Small Intestinal Biopsy: The patients showing abnormal results in blood tests are subjected to intestinal biopsy to confirm gluten-sensitive enteropathy. The histology shows atrophy of the bowel, which indicates the flattening of the intestinal lining.
How to Treat Dermatitis Herpetiformis?
Dapsone: It is the drug of choice for dermatitis herpetiformis in the usual 100 to 150 mg daily. Occasionally, patients will require double this dose. There is prompt relief of symptoms, and no new lesions erupt after one to two days of therapy. However, the patients must be on a minimal dose of Dapsone (sometimes as little as 25 mg on alternate days) because the disease activity increases sharply on cessation of treatment. If the patient is allergic or intolerant to Dapsone, ultra-potent topical steroids, systemic steroids, Sulfapyridine, and Rituximab can be taken.
Gluten-free Diet: The intestinal lesions respond well to a gluten-free diet.
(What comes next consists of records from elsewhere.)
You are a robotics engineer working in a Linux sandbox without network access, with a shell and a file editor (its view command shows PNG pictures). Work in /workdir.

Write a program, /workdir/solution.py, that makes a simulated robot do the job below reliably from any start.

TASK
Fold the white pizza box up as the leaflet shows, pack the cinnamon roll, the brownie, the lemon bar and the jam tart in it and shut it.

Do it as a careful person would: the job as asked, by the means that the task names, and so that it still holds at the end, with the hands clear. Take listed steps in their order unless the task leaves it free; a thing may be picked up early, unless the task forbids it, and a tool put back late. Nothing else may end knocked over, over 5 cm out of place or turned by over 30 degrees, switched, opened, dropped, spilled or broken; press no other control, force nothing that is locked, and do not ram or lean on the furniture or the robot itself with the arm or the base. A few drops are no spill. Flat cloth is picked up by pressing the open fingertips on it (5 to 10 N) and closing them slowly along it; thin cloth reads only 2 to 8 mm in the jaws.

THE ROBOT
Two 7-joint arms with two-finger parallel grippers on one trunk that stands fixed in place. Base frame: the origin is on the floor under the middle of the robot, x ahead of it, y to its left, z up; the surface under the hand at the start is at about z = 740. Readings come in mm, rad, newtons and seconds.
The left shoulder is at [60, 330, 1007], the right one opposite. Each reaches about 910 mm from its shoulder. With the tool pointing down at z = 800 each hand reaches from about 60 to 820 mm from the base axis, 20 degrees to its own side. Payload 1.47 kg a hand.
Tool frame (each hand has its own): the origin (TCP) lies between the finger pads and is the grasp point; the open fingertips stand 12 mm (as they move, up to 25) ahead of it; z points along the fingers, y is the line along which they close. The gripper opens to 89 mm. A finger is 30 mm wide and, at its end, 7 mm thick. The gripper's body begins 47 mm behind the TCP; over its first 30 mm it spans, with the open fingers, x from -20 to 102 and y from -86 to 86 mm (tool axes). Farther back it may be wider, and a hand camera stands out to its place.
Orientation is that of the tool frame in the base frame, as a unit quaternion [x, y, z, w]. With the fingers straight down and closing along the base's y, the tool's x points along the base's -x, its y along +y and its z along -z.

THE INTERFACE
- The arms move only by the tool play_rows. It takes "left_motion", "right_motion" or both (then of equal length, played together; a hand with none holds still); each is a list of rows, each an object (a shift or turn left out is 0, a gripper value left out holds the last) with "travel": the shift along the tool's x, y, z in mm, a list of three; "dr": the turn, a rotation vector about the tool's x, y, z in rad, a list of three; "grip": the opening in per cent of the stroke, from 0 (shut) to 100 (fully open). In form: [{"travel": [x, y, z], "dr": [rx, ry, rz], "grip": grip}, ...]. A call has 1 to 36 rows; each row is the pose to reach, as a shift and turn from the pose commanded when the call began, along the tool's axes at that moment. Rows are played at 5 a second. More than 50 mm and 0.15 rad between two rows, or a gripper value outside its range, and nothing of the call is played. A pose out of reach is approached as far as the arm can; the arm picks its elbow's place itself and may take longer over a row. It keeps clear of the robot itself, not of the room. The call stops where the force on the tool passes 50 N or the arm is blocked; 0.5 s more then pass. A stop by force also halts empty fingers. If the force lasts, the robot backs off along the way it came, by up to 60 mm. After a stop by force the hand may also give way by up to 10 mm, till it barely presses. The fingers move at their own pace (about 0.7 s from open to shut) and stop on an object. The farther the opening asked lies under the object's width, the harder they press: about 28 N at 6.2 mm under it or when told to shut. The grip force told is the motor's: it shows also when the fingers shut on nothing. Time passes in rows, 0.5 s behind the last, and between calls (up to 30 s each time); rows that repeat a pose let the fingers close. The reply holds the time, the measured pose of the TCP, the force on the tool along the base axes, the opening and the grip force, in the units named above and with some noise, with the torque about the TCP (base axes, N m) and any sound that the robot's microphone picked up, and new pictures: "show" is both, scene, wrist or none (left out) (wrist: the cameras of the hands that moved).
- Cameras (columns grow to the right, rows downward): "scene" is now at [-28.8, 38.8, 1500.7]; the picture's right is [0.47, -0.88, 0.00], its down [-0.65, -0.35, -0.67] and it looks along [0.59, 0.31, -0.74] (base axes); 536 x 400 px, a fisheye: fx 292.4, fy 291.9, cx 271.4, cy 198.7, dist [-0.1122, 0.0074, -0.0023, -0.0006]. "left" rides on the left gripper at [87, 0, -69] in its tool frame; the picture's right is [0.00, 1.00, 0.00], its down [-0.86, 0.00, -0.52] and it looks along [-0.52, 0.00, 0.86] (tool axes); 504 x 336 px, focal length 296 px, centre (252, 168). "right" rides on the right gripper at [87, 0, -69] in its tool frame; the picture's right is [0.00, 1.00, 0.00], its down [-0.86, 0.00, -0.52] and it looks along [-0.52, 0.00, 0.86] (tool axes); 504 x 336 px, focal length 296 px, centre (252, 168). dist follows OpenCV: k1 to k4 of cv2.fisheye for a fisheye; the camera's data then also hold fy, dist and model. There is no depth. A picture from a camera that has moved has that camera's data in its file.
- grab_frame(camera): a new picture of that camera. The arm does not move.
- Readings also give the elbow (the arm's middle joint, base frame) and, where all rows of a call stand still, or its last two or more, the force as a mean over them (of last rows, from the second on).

Strict adherence to this diet will reduce the requirement for medication in most patients. It further improves gluten-sensitive enteropathy, nutrition, and bone density. In addition, the diet reduces the risk of developing autoimmune diseases. However, highly motivated individuals can adhere to this diet. Thus, do not take itchiness lightly, as it is common in most skin diseases.
How Long Will a Person Have Dermatitis Herpetiformis?
Dermatitis herpetiformis can persist lifelong unless diet modification is established.
Is Dermatitis Herpetiformis Contagious?
Dermatitis herpetiformis is non-contagious like any other type of dermatitis. It cannot spread from one person to another.
When to Consult a Healthcare Provider for Dermatitis Herpetiformis?
If you feel any symptoms of dermatitis herpetiformis, it is good to report to the healthcare provider immediately. The itchy feeling of the condition can affect the quality of life. Try consulting a dermatologist initially who would recommend you some diagnostic tests. And if you have a nutritional deficiency, the nutritionist will follow you up. Getting identified and treated earlier is the best choice.
Living with visible bumps and blisters is more complex than adapting to a new diet. Therefore, whenever you get tempted by your favorite food, remember it is worth avoiding them than suffering from those itchy blisters. And do not modify your diet and take medicines on your own. Consult the specialist and take necessary precautions with their consent. Stay gluten-free, stay dermatitis herpetiformis-free.